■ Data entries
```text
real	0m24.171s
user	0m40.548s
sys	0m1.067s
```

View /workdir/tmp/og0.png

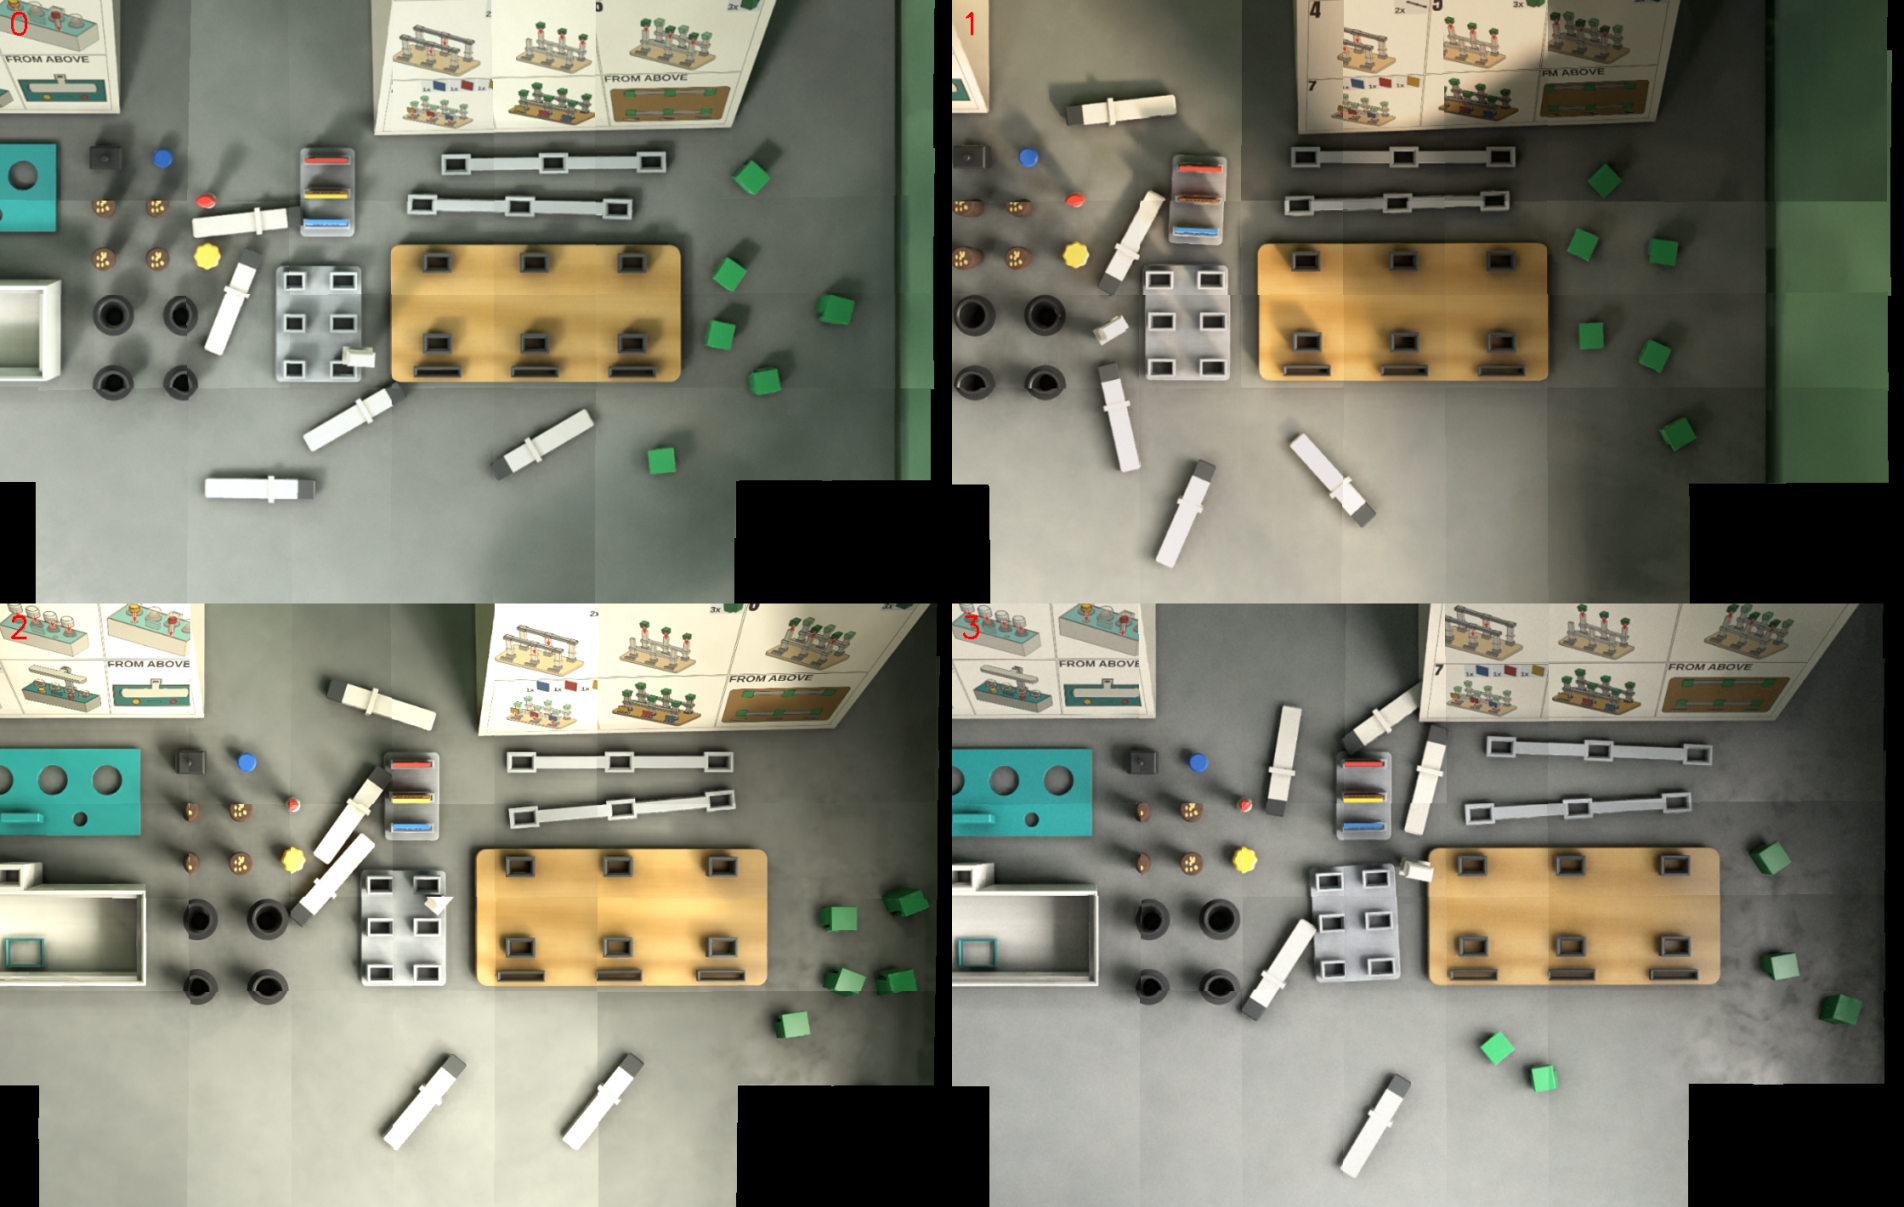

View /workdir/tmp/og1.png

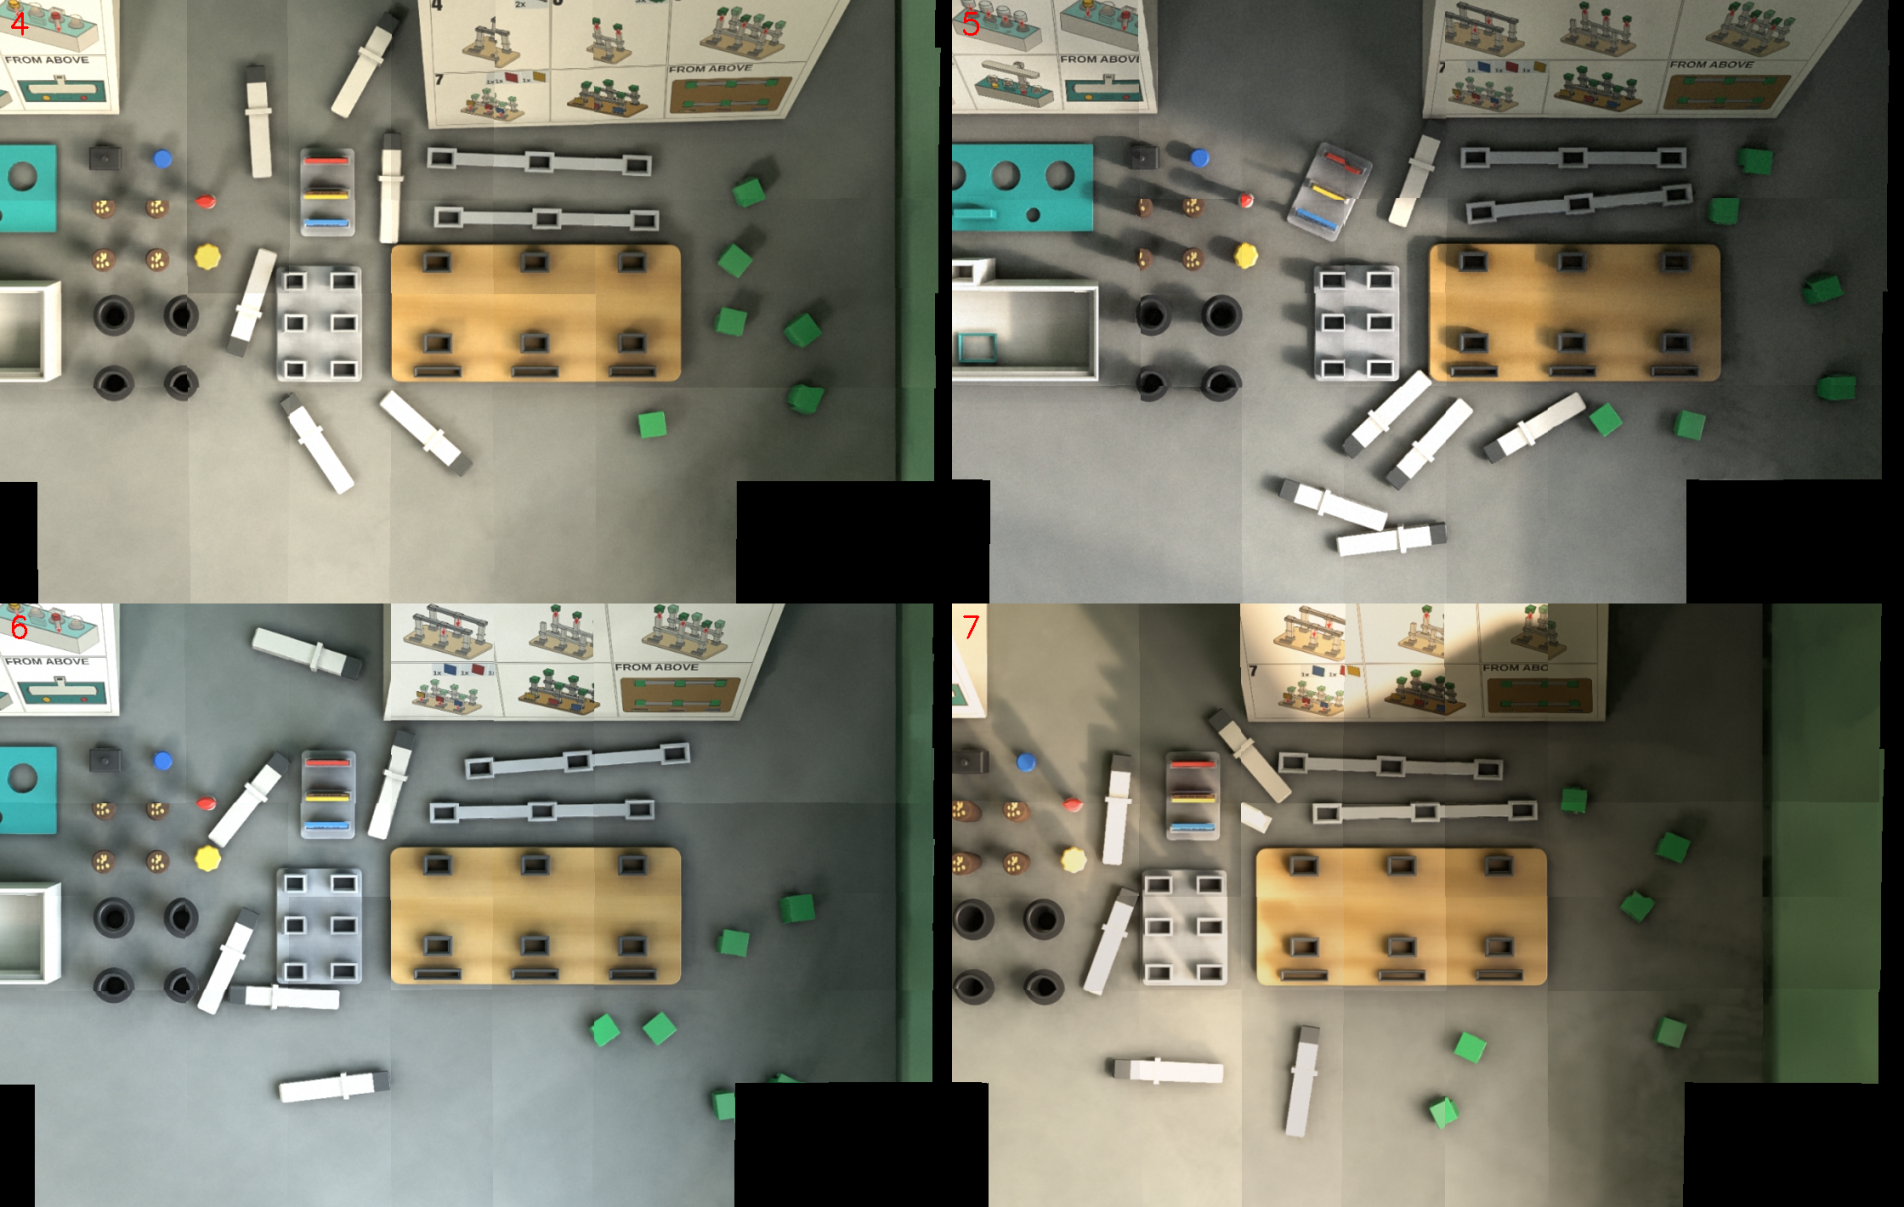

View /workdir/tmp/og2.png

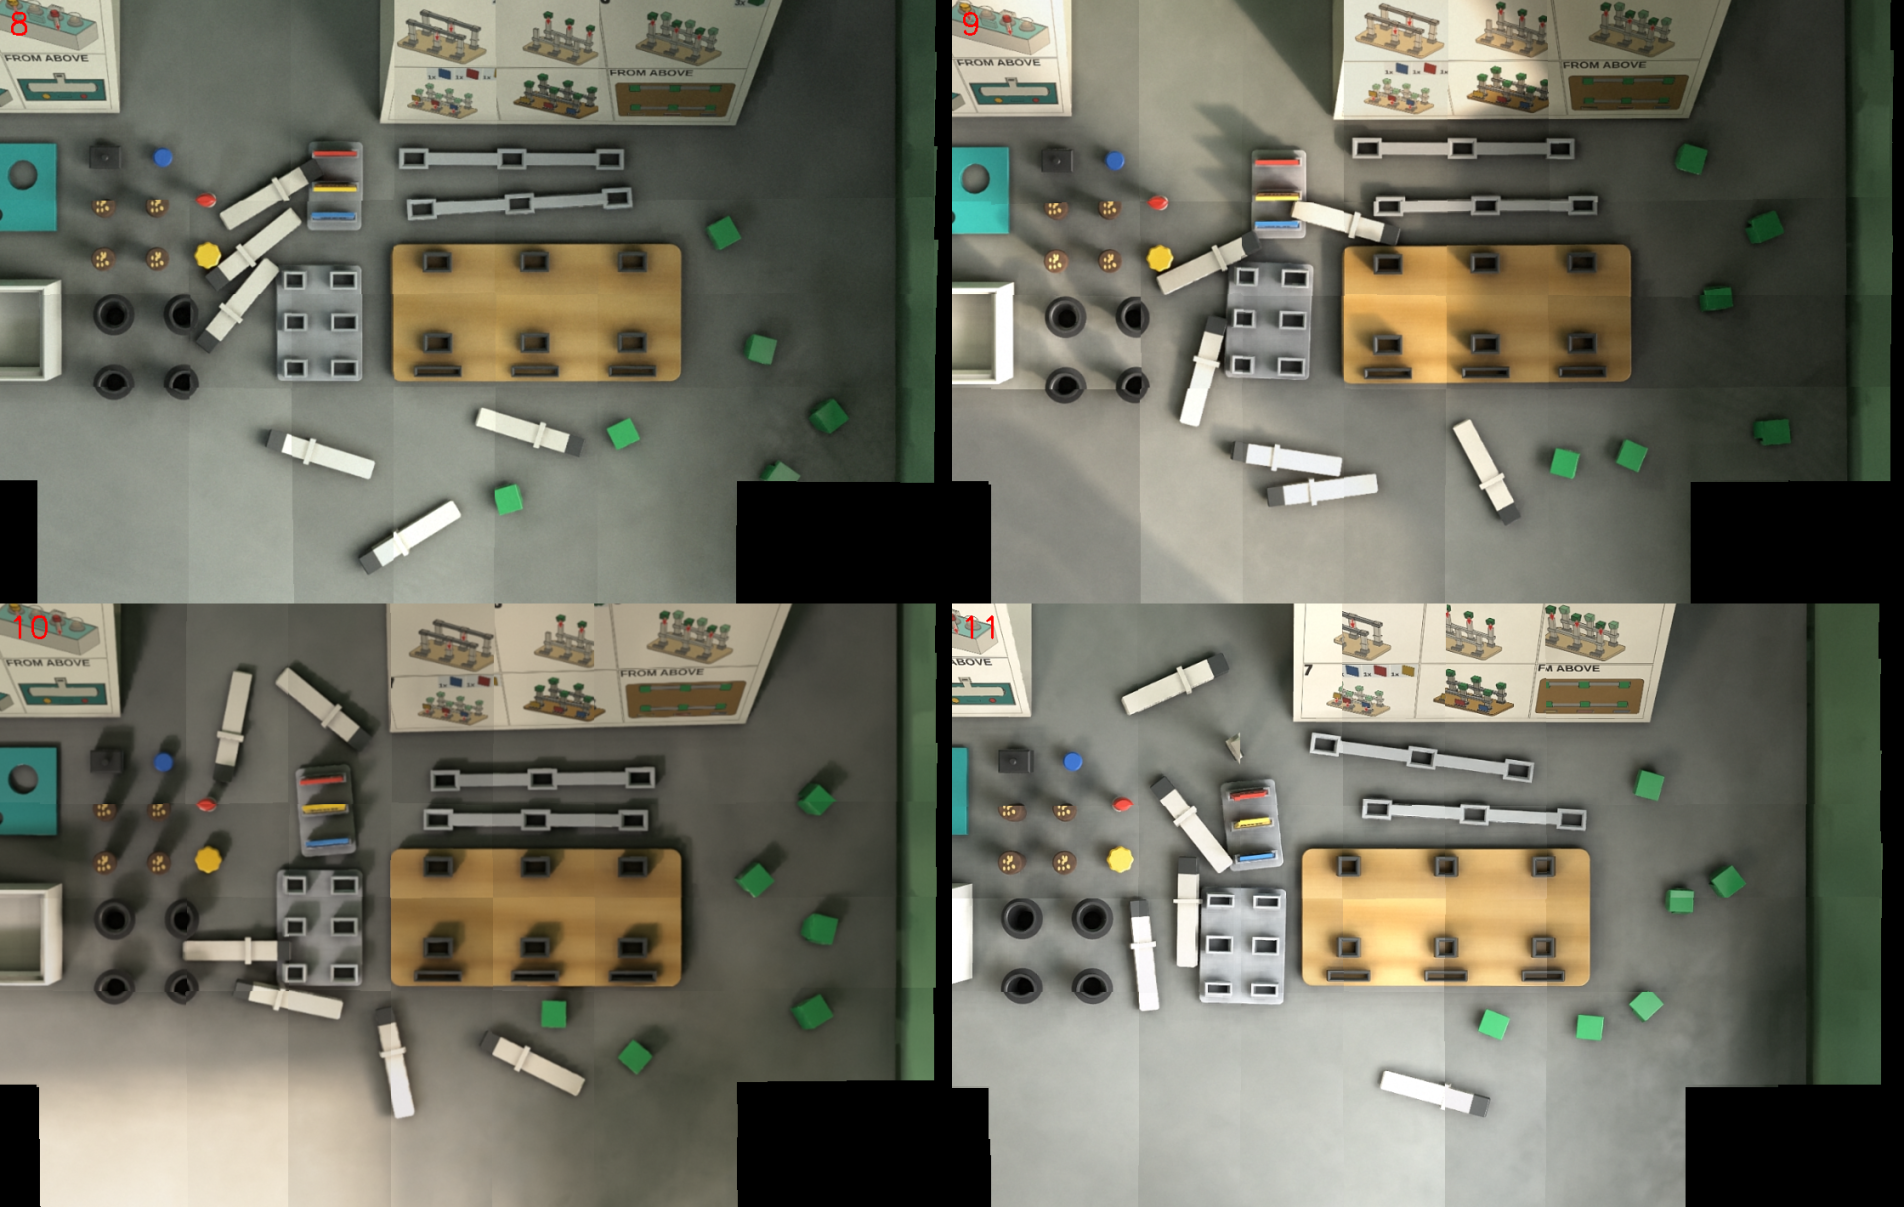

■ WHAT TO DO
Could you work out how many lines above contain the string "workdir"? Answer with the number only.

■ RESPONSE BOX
3